L’approche du régime de Yaoundé envers le processus électoral au Cameroun soulève d’importantes inquiétudes. En particulier, la gestion des délais et des prorogations montre un usage stratégique de la loi électorale par le pouvoir en place, mettant en lumière la mauvaise foi et les pratiques douteuses du parti au pouvoir.

Comment Paul Biya use et abuse d’une loi électorale alambiquée

Par Thomas Tankou___________

Initialement prévues pour février 2025, les élections législatives et municipales ont déjà fait l’objet d’un report significatif. Le report en question, officialisé en juillet 2024, a conduit à reprogrammer ces élections pour 2026. Voici quelques éléments clés pour essayer de comprendre un calendrier conçu à dessein :

-Fin de mandat des députés : Leur mandat devait en principe expirer en février 2025. Mais a été prolongé jusqu’au 30 mars 2026.

-Mandat des conseillers municipaux : Celui-ci a été étendu jusqu’au 31 mai 2026.

Le Code électoral, en permettant des prorogations, laisse ouverte la possibilité de nouveaux délais. Lorsque Paul Biya parle d’un « léger réajustement », il devient évident que le régime anticipe un glissement, possiblement jusqu’à août 2026. Toute chose qui continuerait d’éroder la confiance des citoyens dans le processus démocratique au Cameroun.

Une communication savamment enchevêtrée…

L’utilisation d’un langage vague, tel que « réajustement », permet au président de la République d’éviter une annonce ouverte de report. Cette terminologie est non seulement une manœuvre politique, mais une tentative de maintenir une façade de légitimité. En jouant sur les incertitudes, le régime de Yaoundé cherche à conserver un contrôle sur l’opinion publique.
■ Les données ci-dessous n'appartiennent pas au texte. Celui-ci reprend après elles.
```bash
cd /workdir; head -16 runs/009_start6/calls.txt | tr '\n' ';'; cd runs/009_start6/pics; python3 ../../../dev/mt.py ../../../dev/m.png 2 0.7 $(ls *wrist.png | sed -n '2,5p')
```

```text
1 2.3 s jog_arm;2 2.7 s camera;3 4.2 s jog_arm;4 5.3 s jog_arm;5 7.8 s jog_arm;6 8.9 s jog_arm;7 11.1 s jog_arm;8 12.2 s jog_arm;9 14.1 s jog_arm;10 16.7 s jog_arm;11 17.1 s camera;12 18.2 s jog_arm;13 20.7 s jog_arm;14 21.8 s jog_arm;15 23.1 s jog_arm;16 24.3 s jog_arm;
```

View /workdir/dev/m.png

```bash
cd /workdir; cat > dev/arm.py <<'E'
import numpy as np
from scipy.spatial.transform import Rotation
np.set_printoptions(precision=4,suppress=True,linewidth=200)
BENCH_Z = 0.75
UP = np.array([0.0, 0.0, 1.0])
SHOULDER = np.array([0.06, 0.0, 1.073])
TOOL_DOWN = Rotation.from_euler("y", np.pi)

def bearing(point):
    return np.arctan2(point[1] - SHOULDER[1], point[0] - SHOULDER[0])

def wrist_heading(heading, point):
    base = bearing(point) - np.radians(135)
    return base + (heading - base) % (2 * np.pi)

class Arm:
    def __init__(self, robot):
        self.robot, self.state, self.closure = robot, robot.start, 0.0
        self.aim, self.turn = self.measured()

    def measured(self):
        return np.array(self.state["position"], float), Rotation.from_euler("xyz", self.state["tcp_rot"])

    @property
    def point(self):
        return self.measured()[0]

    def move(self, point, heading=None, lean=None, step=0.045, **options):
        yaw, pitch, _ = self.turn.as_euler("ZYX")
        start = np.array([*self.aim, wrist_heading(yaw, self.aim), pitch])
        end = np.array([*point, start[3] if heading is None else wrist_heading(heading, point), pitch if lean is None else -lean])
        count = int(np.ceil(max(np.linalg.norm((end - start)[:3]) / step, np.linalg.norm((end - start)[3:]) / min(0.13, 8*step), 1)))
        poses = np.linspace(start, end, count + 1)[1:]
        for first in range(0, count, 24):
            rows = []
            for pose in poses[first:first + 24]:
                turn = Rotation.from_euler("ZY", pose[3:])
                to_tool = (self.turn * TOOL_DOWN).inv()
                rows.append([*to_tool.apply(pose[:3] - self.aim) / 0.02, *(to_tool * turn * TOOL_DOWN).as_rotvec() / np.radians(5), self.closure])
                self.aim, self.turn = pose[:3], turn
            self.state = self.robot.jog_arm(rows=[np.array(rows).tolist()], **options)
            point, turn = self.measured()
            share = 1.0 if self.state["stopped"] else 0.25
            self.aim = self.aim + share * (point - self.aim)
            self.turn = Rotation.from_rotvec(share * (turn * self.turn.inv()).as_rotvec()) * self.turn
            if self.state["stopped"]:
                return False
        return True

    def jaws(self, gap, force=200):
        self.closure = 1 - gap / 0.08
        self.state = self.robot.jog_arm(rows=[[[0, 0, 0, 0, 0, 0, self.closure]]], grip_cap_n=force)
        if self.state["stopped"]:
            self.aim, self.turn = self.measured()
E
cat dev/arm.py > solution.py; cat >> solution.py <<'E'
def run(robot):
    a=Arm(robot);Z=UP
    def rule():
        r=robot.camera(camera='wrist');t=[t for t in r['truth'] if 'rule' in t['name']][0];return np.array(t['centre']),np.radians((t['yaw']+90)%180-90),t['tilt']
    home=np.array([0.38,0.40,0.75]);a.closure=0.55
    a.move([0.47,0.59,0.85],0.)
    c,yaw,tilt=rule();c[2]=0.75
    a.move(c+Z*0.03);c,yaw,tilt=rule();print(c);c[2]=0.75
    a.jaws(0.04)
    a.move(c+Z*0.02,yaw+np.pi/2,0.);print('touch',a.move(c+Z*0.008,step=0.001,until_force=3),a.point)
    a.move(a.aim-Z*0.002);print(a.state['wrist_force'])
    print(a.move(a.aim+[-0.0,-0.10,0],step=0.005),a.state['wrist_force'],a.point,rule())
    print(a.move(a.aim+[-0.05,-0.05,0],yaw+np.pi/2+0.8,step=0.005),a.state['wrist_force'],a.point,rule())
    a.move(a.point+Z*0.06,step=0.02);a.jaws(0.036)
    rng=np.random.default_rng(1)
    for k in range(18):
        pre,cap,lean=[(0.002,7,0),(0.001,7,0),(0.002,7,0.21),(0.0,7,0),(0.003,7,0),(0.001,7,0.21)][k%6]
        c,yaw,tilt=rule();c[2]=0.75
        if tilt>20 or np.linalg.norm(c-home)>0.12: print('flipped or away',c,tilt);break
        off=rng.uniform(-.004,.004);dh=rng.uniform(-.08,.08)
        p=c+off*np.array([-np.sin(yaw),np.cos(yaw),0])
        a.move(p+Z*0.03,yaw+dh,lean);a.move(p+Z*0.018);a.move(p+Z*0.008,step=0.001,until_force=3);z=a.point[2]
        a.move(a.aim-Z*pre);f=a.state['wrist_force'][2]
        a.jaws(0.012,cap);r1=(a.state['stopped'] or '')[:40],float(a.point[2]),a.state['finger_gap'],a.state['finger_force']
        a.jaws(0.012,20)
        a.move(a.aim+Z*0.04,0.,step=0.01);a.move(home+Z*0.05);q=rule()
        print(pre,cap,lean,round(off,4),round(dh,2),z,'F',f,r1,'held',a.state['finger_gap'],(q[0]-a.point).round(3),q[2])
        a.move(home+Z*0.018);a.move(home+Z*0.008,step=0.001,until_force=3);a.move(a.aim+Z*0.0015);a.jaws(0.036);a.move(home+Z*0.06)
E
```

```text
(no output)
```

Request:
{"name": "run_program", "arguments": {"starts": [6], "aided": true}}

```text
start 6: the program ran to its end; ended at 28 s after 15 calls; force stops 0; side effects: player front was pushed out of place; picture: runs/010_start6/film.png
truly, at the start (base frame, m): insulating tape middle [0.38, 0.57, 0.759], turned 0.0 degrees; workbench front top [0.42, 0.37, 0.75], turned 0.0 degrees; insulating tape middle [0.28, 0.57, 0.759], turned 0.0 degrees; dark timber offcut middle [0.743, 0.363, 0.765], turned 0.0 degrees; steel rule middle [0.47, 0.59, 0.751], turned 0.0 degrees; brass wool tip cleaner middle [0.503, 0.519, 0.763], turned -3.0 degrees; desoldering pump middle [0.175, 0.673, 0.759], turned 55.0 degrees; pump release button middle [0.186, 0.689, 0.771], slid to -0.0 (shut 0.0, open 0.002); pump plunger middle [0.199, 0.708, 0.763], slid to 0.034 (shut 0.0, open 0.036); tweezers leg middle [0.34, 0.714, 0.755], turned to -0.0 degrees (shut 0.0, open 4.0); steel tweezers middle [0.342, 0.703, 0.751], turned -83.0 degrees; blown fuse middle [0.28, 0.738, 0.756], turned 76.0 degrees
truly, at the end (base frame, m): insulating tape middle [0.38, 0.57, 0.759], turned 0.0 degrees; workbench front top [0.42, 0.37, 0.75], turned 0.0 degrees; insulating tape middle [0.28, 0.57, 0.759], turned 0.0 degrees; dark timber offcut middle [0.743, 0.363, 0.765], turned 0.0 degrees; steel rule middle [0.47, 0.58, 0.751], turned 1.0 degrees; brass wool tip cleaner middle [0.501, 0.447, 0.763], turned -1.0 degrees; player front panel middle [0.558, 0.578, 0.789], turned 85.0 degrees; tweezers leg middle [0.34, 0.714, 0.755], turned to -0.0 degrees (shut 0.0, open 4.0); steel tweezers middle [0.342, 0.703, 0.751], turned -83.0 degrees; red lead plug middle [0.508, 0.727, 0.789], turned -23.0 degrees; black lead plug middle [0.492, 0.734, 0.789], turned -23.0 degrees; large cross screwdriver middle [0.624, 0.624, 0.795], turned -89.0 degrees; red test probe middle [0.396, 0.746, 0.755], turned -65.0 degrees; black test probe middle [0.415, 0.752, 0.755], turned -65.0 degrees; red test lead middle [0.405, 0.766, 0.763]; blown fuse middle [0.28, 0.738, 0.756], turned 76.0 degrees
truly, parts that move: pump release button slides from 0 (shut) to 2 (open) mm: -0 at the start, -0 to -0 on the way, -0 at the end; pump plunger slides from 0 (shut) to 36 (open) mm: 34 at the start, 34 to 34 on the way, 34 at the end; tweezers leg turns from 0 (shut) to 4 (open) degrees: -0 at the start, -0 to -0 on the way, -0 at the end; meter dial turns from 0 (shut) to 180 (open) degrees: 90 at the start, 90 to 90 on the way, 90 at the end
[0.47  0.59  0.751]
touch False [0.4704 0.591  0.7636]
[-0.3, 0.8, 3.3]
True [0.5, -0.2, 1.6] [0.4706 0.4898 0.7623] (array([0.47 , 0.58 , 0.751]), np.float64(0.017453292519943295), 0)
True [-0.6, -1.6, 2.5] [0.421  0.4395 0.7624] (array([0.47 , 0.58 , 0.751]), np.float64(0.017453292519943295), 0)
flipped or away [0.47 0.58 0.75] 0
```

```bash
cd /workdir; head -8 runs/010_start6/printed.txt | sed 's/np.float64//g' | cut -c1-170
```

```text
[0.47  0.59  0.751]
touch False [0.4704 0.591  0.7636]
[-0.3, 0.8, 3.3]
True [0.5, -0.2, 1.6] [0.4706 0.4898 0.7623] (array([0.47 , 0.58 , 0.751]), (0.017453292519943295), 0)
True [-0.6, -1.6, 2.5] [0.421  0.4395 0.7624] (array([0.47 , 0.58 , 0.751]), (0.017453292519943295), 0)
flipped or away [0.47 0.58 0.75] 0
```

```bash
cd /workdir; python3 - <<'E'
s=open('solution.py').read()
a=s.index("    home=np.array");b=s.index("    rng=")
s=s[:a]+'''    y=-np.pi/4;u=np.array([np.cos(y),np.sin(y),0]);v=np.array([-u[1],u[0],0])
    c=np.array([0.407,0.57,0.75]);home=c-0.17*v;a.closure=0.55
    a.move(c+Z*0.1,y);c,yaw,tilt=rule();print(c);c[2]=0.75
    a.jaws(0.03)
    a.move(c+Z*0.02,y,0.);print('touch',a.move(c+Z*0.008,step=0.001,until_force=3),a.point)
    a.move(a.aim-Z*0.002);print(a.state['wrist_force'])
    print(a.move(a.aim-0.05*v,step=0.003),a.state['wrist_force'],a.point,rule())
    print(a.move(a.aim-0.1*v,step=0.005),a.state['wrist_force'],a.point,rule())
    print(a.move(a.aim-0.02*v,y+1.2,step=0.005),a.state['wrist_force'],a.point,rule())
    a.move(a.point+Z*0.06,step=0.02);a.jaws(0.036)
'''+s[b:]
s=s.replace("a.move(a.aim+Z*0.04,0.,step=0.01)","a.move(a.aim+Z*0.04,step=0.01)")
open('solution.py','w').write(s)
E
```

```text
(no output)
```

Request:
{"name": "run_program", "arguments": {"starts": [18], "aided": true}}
La rentrée parlementaire prévue pour le 10 mars 2026 pourrait servir de plateforme pour justifier d’éventuelles prolongations supplémentaires des mandats. Ce type de manœuvre renforce l’idée que chaque phase du processus est soumise à la volonté de ceux qui détiennent le pouvoir.

Effets sur la démocratie…

Chaque report, ou ajustement du calendrier électoral, ne fait pas qu’affaiblir la structure démocratique du pays; il contribue aussi à un sentiment d’impuissance parmi la population. Les citoyens voient leurs droits de vote et la légitimité du processus électoral piétinés par une manipulation calculée des échéances.

En outre, la perception que les élections seront couplées, favorisant un alignement stratégique des municipales et des législatives, n’est pas innocente. Cela révèle une intention manifeste de maximiser le contrôle sur le scrutin. Compliquant du coup la surveillance indépendante et érodant la séparation des pouvoirs.

Les fondements démocratiques en péril…

La pratique de retarder les élections et de manipuler les délais témoigne d’une méfiance envers la démocratie au Cameroun.

Le régime de Yaoundé, par ses actions, semble privilégier son maintien au pouvoir au détriment des principes démocratiques fondamentaux. À l’approche de l’échéance de 2026, la vigilance des citoyens et des observateurs internationaux sera cruciale pour s’assurer que la voix du peuple ne soit pas, une fois de trop étouffée par des manœuvres politiciennes.